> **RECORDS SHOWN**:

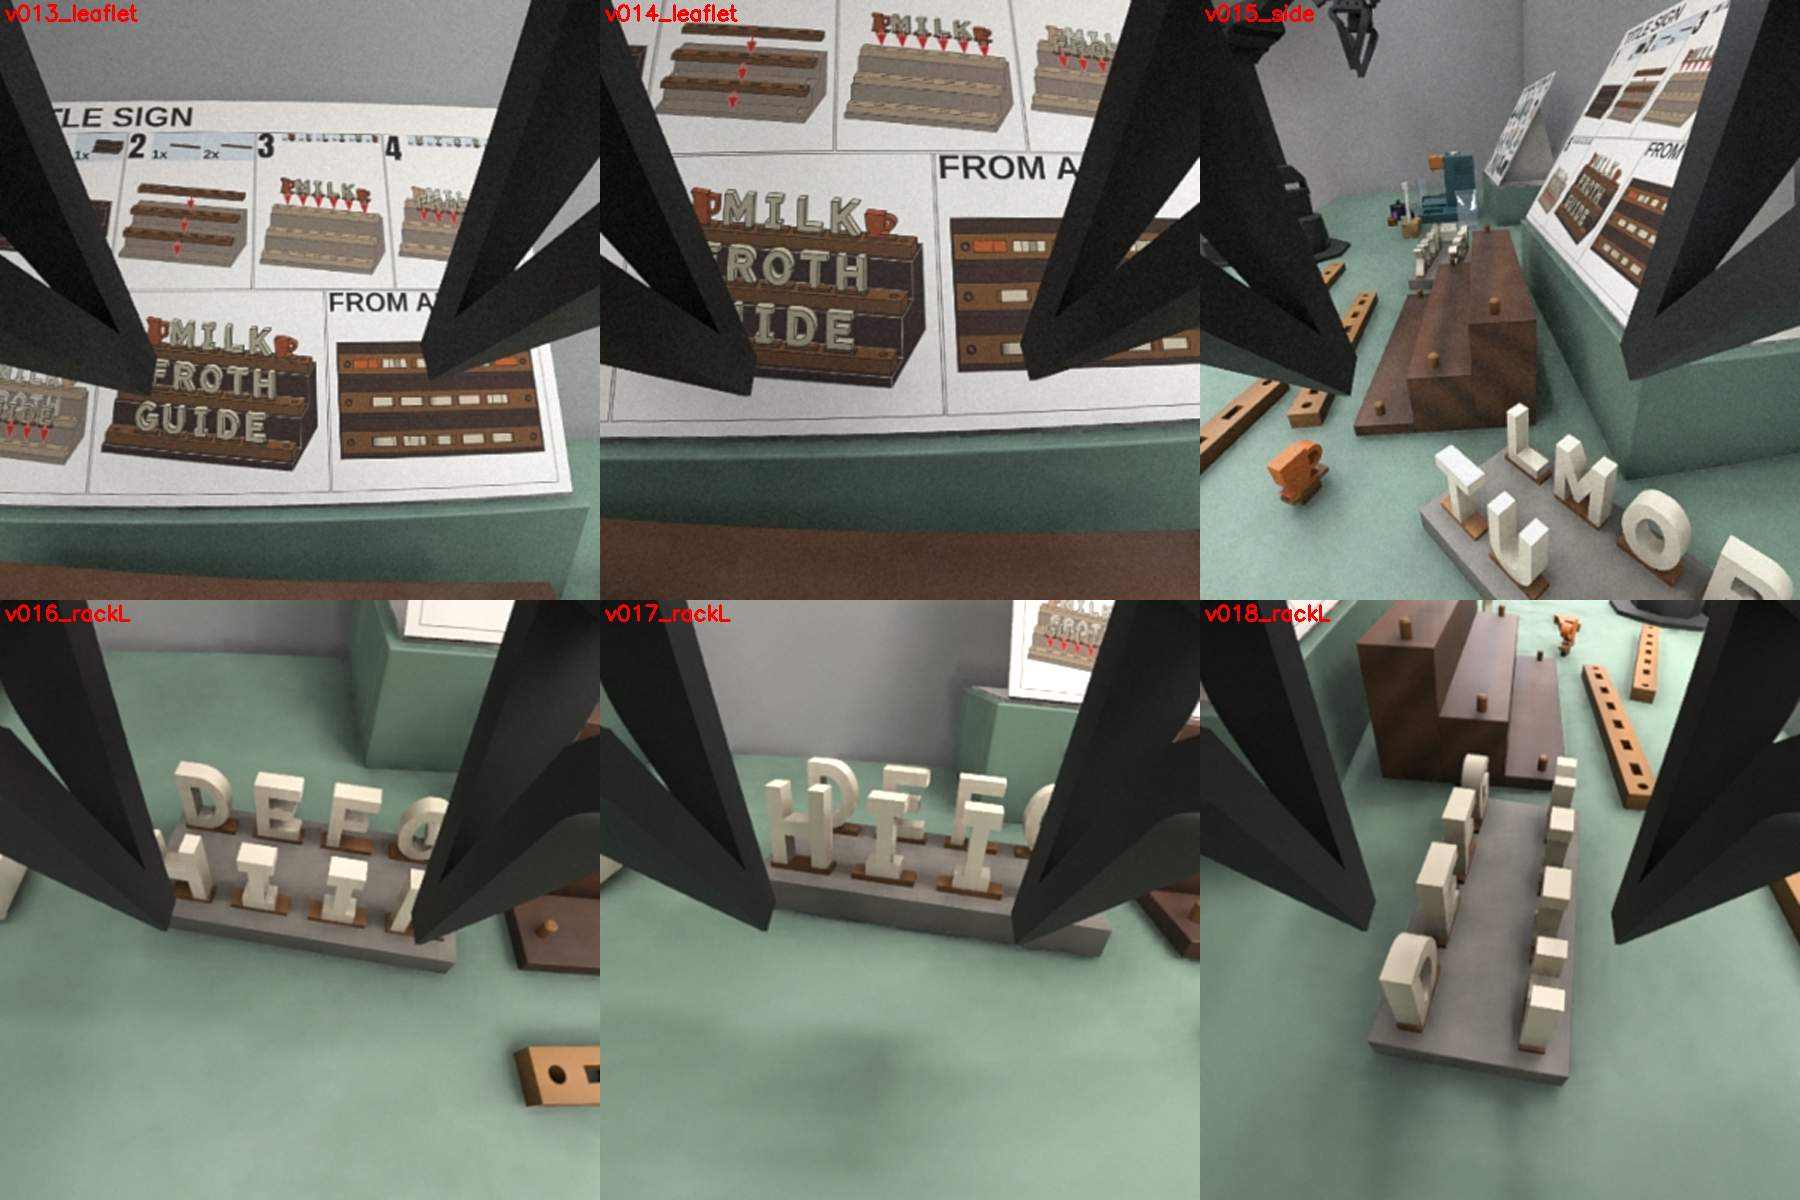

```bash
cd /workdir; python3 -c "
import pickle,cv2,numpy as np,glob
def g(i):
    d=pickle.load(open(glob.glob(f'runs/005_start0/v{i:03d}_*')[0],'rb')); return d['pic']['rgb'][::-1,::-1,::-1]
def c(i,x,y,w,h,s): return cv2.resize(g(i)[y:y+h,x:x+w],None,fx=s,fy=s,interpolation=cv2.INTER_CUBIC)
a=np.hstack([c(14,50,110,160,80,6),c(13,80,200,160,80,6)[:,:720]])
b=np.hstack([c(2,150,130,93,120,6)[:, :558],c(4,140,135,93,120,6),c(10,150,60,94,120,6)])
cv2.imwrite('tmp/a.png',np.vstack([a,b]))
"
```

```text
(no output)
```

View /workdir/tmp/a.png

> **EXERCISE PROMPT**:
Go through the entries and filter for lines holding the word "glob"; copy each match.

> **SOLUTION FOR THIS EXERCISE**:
import pickle,cv2,numpy as np,glob
    d=pickle.load(open(glob.glob(f'runs/005_start0/v{i:03d}_*')[0],'rb')); return d['pic']['rgb'][::-1,::-1,::-1]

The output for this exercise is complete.